Как ты изменился: глаза твои больше не светятся, они потускнели, померкли. Увы! Ты был таким мягким, Филеб. А теперь ты говоришь со мной, как тот, другой, говорил в моих снах.
Орест.
Послушай: все эти люди дрожат в своих темных комнатах, окруженные дорогими покойниками, но представь, что я возьму их преступления на себя. Представь, что я хочу заслужить титул «похитителя угрызений совести», что я вберу в себя покаяние всех: и покаяние женщины, изменившей мужу, и покаяние торговца, уморившего мать, и покаяние ростовщика, обиравшего насмерть своих должников! Скажи, разве в тот день, когда на меня обрушится больше угрызений совести, чем мух в Аргосе, – все, чем угрызался город, разве в тот день я не заслужу права гражданства среди вас?
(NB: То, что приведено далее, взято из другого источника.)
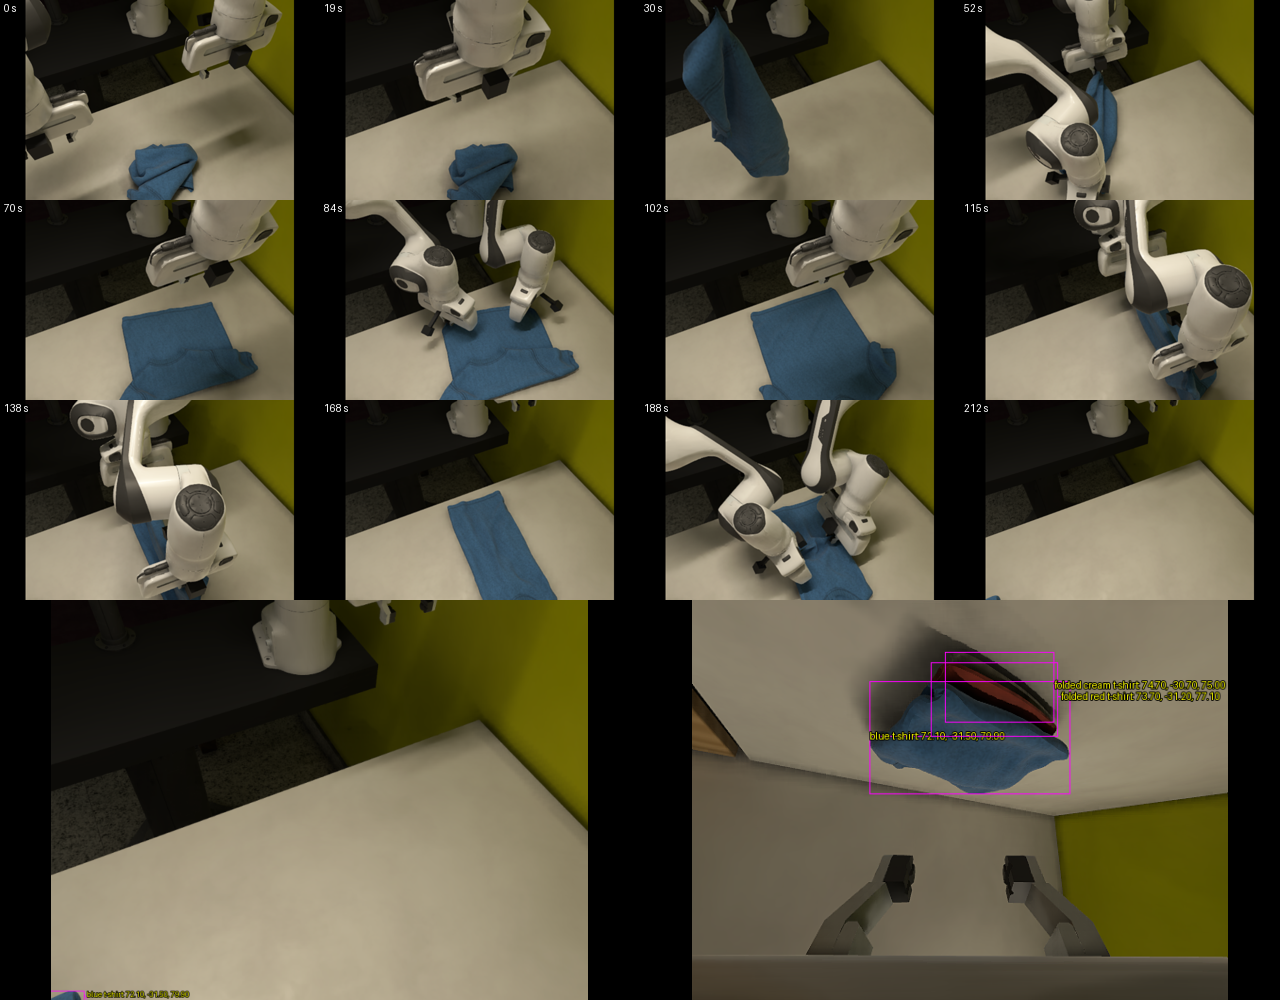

Разве я не почувствую себя дома – в этих залитых кровью стенах, подобно тому как мясник в окровавленном фартуке чувствует себя дома в своей лавке, среди кровоточащих туш, только что им освежеванных?
Электра.
Ты хочешь искупить за нас грехи?
Орест.
Искупить? Я сказал, что вберу в себя покаяния всех, но я не сказал, как поступлю с этими кудахтающими курами: может, я сверну им шею.
Электра.
А каким образом ты возьмешь на себя наши злодеяния?
Орест.
Вы только и мечтаете от них отделаться. Царь и царица насильно заставляют вас помнить о них.
Электра.
Царь и царица… Филеб!
Орест.
Боги свидетели, я не хотел пролить их кровь.
Долгое молчание.
Электра.
Ты слишком молод, слишком слаб…
Орест.
Неужели ты отступишь теперь? Спрячь меня во дворце, вечером проведешь меня к царскому ложу и увидишь, слаб ли я.
Электра.
Орест!
Орест.
Электра. Ты впервые назвала меня Орестом.
Электра.
Да. Это ты. Ты – Орест. Я не узнала тебя, я ждала тебя не таким. Но эта горечь во рту, этот привкус лихорадки – я тысячу раз ощущала его в моих снах, – я узнаю его теперь. Итак, ты явился, Орест, и твое решение принято, и я, как в моих снах, на пороге непоправимого поступка, и мне страшно – как во сне. О миг, которого я так ждала и так боялась! Отныне минуты будут цепляться одна за другую с механической неотвратимостью, и у нас не будет роздыха, пока оба они не упадут навзничь, и лица их будут подобны раздавленным тутовым ягодам. Сколько крови! И ее прольешь ты, ты, чей взгляд был так мягок. Увы, никогда уж мне не видеть этой мягкости, никогда не видеть вновь Филеба. Орест, ты мой старший брат и глава семьи, обними меня, оборони – мы идем навстречу великим страданиям.
Орест обнимает ее. Юпитер выходит из своего убежища и крадучись удаляется.